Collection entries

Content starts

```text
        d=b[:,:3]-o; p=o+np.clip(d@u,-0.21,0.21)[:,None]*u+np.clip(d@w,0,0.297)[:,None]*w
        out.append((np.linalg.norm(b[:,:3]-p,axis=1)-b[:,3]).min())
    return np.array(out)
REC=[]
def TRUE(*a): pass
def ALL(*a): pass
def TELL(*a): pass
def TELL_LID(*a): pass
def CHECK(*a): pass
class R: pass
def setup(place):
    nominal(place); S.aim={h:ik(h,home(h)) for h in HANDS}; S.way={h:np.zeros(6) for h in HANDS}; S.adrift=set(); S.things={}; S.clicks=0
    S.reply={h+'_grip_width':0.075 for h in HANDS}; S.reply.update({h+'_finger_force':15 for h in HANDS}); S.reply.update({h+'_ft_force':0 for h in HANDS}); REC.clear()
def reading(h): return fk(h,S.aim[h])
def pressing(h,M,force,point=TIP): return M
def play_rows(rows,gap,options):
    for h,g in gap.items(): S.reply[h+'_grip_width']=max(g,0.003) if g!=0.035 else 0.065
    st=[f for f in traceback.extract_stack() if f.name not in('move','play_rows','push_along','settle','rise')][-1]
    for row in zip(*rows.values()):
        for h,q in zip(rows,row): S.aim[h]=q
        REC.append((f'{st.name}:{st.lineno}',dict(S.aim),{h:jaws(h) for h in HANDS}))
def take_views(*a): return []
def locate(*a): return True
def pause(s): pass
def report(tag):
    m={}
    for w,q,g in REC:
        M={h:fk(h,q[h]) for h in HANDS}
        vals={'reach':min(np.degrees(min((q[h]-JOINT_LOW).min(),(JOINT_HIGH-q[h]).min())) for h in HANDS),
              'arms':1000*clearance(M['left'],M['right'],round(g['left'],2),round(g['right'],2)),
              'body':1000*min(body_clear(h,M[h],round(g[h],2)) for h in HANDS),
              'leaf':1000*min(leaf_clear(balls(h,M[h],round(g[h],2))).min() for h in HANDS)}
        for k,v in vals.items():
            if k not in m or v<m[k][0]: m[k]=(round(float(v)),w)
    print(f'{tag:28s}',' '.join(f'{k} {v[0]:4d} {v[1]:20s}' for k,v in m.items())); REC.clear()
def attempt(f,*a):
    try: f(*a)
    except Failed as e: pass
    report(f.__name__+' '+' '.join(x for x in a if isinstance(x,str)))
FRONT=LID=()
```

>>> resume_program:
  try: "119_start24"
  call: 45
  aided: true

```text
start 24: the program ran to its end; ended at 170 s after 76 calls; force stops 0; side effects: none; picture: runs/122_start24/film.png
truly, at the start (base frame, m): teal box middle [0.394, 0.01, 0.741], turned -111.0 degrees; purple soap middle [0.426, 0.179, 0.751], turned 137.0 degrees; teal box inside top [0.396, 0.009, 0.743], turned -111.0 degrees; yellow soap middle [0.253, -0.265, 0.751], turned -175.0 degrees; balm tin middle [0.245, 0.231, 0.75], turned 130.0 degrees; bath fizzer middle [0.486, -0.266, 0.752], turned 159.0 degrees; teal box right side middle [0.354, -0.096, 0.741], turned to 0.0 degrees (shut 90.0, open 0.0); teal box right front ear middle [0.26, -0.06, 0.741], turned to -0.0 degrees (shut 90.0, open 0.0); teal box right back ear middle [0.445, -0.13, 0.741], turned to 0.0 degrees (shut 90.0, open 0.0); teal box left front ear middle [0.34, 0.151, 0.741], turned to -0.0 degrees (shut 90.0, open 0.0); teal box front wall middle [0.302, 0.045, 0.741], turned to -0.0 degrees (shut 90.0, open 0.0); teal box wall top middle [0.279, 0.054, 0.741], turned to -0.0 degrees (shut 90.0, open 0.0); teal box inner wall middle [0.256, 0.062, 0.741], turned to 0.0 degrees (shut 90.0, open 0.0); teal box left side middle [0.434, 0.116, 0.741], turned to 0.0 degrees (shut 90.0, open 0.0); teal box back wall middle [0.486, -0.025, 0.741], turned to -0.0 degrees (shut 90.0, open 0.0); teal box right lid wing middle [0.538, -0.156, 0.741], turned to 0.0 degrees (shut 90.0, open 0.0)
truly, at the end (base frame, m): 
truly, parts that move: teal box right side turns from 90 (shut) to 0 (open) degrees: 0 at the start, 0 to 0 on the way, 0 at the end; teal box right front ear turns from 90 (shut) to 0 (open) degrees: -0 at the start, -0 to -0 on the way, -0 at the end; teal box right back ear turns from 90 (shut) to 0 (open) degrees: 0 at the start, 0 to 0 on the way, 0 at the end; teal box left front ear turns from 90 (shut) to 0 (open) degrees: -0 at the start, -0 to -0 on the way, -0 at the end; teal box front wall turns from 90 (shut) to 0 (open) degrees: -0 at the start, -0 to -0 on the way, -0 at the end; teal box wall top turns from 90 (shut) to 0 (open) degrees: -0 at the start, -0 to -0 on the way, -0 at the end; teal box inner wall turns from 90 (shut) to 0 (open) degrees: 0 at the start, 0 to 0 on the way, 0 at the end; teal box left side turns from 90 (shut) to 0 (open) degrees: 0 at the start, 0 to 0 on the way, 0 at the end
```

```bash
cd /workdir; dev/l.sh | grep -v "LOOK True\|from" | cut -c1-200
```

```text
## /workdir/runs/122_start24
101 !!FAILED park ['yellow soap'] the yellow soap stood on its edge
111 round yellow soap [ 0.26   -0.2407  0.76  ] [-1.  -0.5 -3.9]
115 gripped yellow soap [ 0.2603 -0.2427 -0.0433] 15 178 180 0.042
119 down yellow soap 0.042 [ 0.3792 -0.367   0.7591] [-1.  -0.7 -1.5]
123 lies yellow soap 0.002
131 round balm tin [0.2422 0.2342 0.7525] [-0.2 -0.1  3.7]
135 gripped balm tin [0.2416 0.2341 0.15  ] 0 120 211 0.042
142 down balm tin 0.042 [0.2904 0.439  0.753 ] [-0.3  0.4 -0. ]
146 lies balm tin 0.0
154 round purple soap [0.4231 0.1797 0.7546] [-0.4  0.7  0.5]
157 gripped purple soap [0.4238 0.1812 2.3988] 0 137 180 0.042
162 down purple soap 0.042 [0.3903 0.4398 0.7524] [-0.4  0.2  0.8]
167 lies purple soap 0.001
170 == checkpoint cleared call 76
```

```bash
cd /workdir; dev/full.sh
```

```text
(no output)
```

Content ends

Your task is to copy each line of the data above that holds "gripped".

115 gripped yellow soap [ 0.2603 -0.2427 -0.0433] 15 178 180 0.042
135 gripped balm tin [0.2416 0.2341 0.15  ] 0 120 211 0.042
157 gripped purple soap [0.4238 0.1812 2.3988] 0 137 180 0.042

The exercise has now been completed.